I have another video where I talk about tamping that requires a video in and of itself so you can look up that video on our channel.


In this particular video there is enough to just talk about dialing in the grind size.


Which is one of the most important factor in creating a good espresso.


The first and most important factor is the quality of the beans you are using.


It is very important for the best quality espresso to use beans that are less than 2 or 3 weeks old after roast.


And that have been roasted by a quality roasting company.


Beans that are over three weeks old have lost most of the CO2 and it’s going to be increasingly difficult to get good amounts of crema in your espresso shot.


Crema comes from the CO2 in the beans – if you don’t have any CO2 in the beans, you won’t have crema.


I get a lot of people that contact me and say “My espresso machine is not producing good crema, what is going on? Is something wrong with the espresso machine?”


In most cases what I’ve found is people are using beans that are over three weeks old.


A lot of times people will go to a grocery store to get beans and what happens is those beans are generally over 6 weeks old.

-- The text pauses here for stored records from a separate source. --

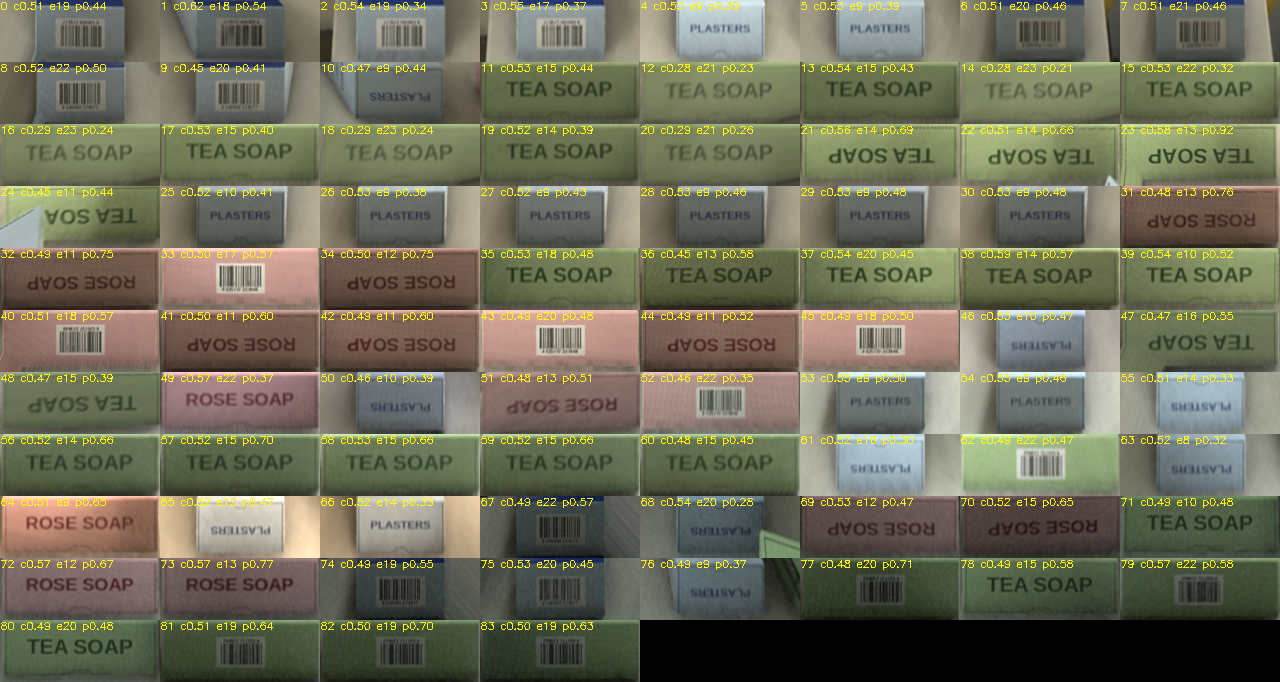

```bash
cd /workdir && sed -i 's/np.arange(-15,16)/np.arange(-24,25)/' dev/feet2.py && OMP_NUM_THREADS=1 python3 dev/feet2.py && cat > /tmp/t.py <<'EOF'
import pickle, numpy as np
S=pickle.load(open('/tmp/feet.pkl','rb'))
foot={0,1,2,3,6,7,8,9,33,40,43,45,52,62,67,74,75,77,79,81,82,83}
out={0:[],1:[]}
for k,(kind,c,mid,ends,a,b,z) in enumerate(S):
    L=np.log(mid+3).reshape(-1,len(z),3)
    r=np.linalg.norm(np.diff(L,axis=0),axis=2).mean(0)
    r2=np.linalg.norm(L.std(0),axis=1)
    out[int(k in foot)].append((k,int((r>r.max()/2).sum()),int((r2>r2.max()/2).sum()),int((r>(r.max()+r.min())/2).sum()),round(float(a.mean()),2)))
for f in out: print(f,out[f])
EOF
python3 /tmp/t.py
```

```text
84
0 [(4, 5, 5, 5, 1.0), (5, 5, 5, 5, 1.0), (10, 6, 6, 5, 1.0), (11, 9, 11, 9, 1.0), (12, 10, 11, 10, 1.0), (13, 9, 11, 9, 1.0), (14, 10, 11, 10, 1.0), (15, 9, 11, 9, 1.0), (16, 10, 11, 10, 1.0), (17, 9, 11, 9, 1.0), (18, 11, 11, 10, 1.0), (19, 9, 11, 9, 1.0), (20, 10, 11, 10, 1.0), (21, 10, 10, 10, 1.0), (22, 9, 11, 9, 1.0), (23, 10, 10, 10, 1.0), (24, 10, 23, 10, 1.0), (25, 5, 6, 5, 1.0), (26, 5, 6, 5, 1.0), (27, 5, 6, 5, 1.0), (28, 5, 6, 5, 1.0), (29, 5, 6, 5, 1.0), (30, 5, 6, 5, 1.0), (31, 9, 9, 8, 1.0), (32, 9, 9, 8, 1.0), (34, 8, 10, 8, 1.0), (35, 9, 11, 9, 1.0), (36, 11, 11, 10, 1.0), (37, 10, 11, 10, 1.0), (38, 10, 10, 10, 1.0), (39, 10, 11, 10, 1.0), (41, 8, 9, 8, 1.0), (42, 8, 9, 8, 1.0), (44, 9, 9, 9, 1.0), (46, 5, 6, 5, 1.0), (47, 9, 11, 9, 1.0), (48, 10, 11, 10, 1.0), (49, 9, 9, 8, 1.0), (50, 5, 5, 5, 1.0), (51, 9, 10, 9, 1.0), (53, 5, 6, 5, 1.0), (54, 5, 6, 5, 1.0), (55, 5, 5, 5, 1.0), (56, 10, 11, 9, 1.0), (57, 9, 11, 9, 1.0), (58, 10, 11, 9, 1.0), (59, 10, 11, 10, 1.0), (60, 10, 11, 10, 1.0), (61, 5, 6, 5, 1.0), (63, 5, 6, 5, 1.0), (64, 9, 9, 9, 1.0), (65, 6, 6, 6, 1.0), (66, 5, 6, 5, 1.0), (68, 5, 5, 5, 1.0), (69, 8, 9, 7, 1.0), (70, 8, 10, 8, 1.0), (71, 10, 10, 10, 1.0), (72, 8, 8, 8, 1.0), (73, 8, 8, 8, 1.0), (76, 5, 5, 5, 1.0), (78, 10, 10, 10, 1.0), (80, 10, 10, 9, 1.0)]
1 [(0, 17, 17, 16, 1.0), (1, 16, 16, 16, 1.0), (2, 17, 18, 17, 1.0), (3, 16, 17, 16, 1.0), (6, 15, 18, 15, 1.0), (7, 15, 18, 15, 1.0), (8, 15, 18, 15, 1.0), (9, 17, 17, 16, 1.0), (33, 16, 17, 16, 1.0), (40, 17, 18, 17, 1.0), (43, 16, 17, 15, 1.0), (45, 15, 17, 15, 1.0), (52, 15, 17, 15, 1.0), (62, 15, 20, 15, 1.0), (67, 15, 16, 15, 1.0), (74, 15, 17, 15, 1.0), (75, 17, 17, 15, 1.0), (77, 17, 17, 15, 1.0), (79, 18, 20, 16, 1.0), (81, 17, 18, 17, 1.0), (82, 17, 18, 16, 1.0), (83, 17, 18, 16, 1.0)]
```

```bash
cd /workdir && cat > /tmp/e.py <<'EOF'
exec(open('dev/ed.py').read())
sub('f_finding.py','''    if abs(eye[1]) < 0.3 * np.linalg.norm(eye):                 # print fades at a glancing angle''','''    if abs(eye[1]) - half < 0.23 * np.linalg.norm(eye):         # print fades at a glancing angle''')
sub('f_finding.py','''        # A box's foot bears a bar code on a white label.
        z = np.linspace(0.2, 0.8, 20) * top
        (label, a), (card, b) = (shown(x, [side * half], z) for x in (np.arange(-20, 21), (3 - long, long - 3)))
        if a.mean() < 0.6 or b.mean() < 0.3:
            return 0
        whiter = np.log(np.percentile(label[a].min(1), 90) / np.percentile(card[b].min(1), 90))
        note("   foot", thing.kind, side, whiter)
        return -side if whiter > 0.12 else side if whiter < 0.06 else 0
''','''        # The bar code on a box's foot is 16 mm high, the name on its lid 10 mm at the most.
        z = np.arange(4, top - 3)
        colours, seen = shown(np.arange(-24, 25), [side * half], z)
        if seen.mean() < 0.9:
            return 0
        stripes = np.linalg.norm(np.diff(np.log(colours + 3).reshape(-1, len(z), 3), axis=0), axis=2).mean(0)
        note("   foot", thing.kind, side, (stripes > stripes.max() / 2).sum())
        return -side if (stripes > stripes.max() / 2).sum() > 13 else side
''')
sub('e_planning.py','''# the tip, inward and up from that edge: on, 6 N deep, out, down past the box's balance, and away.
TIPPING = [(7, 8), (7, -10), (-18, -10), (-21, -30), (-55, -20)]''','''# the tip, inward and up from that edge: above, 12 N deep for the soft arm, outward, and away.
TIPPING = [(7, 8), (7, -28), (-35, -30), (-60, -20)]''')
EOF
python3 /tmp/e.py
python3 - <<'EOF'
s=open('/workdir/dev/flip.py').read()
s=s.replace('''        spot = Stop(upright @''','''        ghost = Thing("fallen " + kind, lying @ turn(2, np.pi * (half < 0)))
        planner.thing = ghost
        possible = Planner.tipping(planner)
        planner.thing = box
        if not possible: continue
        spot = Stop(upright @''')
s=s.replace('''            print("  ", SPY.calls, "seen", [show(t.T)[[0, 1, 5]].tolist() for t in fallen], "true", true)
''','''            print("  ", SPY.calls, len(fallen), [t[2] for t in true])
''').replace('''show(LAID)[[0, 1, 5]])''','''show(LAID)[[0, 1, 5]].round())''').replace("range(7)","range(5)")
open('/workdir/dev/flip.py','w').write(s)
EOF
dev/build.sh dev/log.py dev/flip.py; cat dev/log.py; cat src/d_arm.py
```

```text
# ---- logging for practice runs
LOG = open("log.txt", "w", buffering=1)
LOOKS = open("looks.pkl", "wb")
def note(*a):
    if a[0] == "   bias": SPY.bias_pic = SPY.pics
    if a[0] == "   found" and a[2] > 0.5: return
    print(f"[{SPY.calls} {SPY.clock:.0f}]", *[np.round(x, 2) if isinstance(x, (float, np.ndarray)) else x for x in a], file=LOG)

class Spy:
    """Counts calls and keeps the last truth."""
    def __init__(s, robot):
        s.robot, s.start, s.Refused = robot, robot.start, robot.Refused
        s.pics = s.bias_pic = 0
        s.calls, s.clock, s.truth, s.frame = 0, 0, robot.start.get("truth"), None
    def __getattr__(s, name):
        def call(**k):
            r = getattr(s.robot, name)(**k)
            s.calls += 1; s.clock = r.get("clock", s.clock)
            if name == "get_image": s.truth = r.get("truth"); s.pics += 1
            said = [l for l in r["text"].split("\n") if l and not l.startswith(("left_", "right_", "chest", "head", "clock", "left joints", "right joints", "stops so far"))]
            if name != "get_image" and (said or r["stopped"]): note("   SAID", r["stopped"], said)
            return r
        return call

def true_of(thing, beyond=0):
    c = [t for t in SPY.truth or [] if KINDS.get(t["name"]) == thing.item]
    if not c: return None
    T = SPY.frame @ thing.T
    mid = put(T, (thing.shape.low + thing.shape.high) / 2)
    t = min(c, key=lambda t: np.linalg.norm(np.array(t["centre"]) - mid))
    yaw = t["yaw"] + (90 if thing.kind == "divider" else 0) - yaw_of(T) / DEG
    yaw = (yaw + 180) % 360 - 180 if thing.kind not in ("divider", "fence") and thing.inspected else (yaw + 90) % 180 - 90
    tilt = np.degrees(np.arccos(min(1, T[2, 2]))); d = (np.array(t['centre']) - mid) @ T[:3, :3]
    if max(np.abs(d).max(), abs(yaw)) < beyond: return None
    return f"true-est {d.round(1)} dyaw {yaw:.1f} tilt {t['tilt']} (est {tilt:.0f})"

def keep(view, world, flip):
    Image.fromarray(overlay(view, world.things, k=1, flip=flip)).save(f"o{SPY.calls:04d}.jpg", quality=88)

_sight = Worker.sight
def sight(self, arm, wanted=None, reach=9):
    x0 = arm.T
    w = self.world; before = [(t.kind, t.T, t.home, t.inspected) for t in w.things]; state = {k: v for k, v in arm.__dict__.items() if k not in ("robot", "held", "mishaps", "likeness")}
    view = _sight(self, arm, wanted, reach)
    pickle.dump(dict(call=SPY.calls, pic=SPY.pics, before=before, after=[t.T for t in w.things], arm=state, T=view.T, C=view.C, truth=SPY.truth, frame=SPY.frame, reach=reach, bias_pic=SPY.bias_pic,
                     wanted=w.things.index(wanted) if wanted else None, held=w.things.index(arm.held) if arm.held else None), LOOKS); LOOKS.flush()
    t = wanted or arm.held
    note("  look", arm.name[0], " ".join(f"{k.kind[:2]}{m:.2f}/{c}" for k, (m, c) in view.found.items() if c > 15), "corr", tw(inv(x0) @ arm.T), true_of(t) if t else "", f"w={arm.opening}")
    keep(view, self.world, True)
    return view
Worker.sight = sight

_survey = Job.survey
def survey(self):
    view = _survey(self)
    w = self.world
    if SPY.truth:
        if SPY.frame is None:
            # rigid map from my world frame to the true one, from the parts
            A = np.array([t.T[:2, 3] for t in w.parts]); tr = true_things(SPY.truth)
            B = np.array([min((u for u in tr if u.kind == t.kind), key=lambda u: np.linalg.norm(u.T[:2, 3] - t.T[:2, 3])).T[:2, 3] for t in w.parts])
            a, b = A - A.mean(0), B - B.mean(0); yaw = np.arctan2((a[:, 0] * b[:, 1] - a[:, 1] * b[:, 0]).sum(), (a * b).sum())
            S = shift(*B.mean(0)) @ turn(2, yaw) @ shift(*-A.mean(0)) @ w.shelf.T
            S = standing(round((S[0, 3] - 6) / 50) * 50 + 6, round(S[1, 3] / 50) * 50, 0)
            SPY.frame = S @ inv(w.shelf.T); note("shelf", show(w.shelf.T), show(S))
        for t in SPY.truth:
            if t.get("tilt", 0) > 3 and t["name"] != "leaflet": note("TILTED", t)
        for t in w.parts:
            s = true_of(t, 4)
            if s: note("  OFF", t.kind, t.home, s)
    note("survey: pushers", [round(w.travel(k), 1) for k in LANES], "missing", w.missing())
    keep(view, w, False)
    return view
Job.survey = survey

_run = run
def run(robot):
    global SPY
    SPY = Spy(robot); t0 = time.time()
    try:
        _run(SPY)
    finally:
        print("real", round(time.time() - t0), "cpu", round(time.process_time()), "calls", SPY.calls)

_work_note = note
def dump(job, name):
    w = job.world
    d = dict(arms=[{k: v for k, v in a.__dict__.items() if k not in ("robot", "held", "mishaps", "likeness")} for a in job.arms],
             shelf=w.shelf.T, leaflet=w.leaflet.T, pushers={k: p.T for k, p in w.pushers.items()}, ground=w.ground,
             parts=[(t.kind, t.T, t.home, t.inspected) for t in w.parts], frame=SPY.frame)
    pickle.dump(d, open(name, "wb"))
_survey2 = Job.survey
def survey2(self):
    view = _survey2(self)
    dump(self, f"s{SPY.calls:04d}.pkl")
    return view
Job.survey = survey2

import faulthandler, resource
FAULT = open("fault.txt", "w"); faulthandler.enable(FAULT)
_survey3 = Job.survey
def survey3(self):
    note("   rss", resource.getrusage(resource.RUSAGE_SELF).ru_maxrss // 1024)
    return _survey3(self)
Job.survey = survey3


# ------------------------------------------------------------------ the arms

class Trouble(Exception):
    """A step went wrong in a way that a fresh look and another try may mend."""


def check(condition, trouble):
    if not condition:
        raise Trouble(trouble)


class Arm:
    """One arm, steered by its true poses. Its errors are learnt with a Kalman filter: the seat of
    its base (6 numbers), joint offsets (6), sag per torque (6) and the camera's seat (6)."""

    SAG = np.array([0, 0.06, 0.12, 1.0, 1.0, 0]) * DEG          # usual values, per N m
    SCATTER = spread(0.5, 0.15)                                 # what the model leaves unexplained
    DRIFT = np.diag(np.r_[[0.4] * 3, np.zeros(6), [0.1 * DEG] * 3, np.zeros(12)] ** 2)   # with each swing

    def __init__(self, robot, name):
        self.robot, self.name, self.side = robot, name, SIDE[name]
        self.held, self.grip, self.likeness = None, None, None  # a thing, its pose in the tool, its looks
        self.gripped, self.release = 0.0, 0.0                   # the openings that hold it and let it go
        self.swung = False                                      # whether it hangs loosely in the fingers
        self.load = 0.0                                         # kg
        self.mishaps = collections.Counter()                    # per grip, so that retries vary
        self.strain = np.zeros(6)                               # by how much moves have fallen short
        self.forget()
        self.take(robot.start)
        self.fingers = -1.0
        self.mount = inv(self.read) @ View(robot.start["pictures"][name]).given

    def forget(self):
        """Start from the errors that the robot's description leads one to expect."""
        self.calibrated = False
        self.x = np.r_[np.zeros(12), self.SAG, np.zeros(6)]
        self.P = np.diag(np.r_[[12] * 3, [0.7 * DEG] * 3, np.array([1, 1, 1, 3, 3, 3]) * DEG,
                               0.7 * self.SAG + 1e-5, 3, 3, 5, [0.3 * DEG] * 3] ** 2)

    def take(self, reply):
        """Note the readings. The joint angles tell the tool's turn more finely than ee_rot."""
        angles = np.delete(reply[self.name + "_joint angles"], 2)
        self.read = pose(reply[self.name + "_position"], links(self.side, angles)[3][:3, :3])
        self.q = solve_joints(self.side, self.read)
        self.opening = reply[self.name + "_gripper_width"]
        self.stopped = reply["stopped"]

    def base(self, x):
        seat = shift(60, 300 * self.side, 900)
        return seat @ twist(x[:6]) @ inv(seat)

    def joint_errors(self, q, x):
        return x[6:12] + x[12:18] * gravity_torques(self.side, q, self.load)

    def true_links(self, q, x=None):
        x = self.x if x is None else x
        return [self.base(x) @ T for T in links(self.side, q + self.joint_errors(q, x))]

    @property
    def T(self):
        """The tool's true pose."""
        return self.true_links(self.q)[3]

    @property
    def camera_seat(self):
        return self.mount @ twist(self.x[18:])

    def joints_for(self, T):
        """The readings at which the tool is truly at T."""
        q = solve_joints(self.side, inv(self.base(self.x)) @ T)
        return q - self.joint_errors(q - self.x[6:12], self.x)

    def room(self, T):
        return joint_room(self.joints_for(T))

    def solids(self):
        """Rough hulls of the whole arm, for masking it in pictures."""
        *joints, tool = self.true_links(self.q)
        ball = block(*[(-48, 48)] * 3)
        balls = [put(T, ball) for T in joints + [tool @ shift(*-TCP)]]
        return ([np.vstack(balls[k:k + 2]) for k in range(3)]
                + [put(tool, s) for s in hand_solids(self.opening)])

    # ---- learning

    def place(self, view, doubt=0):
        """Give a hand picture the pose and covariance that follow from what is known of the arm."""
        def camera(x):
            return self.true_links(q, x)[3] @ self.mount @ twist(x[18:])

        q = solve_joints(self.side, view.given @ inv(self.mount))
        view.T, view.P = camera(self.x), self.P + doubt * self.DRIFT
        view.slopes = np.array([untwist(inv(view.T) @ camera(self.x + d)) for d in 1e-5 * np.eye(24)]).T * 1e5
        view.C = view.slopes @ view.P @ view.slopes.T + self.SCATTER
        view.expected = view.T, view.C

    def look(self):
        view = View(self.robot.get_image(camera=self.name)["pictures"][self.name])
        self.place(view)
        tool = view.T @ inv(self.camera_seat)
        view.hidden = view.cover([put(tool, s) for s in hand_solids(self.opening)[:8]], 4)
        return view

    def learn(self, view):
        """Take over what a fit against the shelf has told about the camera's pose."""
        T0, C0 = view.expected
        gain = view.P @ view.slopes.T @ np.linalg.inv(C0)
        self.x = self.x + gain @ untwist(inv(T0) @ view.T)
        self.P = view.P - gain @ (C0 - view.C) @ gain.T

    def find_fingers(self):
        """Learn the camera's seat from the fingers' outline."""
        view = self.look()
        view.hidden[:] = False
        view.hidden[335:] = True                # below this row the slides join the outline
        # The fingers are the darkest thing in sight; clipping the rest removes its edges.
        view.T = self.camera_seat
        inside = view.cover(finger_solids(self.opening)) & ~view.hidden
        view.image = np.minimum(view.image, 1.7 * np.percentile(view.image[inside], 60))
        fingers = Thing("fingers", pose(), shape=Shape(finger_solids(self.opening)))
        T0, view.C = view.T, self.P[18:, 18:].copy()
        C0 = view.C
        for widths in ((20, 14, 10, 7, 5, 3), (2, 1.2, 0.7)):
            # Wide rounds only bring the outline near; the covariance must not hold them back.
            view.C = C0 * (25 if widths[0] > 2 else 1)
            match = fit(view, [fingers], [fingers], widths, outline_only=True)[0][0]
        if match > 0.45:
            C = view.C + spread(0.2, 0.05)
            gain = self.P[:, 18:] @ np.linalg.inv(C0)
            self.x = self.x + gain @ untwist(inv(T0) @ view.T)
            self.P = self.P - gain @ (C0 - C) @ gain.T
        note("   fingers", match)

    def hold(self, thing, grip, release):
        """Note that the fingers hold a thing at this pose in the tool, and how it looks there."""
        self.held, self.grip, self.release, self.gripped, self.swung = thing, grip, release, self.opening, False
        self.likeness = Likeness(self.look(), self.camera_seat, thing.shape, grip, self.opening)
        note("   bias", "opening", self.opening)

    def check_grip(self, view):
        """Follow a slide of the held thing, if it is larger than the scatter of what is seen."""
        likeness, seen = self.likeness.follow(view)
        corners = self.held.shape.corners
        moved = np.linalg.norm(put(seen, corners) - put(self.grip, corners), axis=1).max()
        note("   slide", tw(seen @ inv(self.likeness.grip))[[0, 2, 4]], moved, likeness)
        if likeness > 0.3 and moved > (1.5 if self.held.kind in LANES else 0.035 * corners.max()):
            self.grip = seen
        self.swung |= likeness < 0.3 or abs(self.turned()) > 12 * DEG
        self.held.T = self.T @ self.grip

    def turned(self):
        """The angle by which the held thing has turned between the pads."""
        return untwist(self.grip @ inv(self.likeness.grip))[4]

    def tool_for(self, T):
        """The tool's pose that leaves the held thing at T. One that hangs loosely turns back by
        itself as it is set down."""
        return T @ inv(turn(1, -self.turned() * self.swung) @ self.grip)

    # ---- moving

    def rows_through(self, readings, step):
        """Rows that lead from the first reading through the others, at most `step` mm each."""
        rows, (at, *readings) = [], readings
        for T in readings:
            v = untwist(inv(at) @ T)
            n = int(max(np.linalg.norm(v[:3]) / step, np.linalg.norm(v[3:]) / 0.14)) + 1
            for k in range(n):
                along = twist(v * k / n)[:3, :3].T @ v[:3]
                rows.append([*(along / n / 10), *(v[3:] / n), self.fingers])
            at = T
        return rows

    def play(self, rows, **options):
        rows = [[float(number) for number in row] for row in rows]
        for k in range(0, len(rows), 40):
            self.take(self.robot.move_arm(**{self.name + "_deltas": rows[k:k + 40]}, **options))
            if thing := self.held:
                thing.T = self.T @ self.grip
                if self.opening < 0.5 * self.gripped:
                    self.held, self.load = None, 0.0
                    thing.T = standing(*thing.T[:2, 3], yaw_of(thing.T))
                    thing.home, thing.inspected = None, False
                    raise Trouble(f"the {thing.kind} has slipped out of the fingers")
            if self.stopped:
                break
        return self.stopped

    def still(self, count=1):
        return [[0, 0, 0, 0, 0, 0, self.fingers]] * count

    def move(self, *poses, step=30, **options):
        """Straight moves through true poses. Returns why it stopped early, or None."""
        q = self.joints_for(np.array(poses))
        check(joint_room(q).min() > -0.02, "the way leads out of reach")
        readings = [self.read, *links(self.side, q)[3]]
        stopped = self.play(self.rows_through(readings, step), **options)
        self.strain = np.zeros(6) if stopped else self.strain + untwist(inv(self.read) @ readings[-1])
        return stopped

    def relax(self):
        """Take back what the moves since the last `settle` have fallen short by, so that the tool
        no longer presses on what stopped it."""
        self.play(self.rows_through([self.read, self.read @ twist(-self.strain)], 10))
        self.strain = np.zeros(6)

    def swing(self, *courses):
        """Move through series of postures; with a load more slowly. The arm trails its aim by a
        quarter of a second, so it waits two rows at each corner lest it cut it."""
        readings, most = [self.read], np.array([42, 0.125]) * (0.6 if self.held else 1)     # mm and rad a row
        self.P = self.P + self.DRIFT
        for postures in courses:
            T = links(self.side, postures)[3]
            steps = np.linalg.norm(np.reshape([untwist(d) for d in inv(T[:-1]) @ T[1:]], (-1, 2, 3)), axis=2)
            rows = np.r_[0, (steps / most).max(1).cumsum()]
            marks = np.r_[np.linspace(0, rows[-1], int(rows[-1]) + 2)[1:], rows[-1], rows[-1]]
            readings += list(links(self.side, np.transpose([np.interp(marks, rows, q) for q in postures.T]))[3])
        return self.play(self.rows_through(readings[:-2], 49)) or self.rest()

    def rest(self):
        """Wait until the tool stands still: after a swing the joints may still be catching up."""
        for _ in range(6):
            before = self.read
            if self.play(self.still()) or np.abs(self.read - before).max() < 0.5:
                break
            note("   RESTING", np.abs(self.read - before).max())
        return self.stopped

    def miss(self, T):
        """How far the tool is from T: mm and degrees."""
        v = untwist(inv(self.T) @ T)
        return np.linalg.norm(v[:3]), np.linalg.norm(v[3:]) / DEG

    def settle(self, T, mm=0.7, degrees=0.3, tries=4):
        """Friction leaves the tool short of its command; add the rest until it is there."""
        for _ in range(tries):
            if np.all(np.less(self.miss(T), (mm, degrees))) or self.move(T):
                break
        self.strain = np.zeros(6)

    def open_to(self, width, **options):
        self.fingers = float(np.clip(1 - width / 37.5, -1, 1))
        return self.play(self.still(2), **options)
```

So while they may be ok for drip coffee or French Press coffee it’s going to be very difficult to make a good espresso from those beans.


In this video I’m using the Rocket Fausto grinder and the Rocket R58 espresso machine.


With the grinder, the first thing you want to make sure you do is zero out the grinder and you can watch one of our other videos where we talk about how to do this.


After quality coffee, the next most important aspect of making good espresso shots is the grind size, which is primarily what we are going to be showing you in this video.


If the grind size is too large or too course the water will flow through the compressed coffee too quickly.


This will provide an under extracted shot of espresso. An under extracted shot of espresso kind of has a sour flavor to it.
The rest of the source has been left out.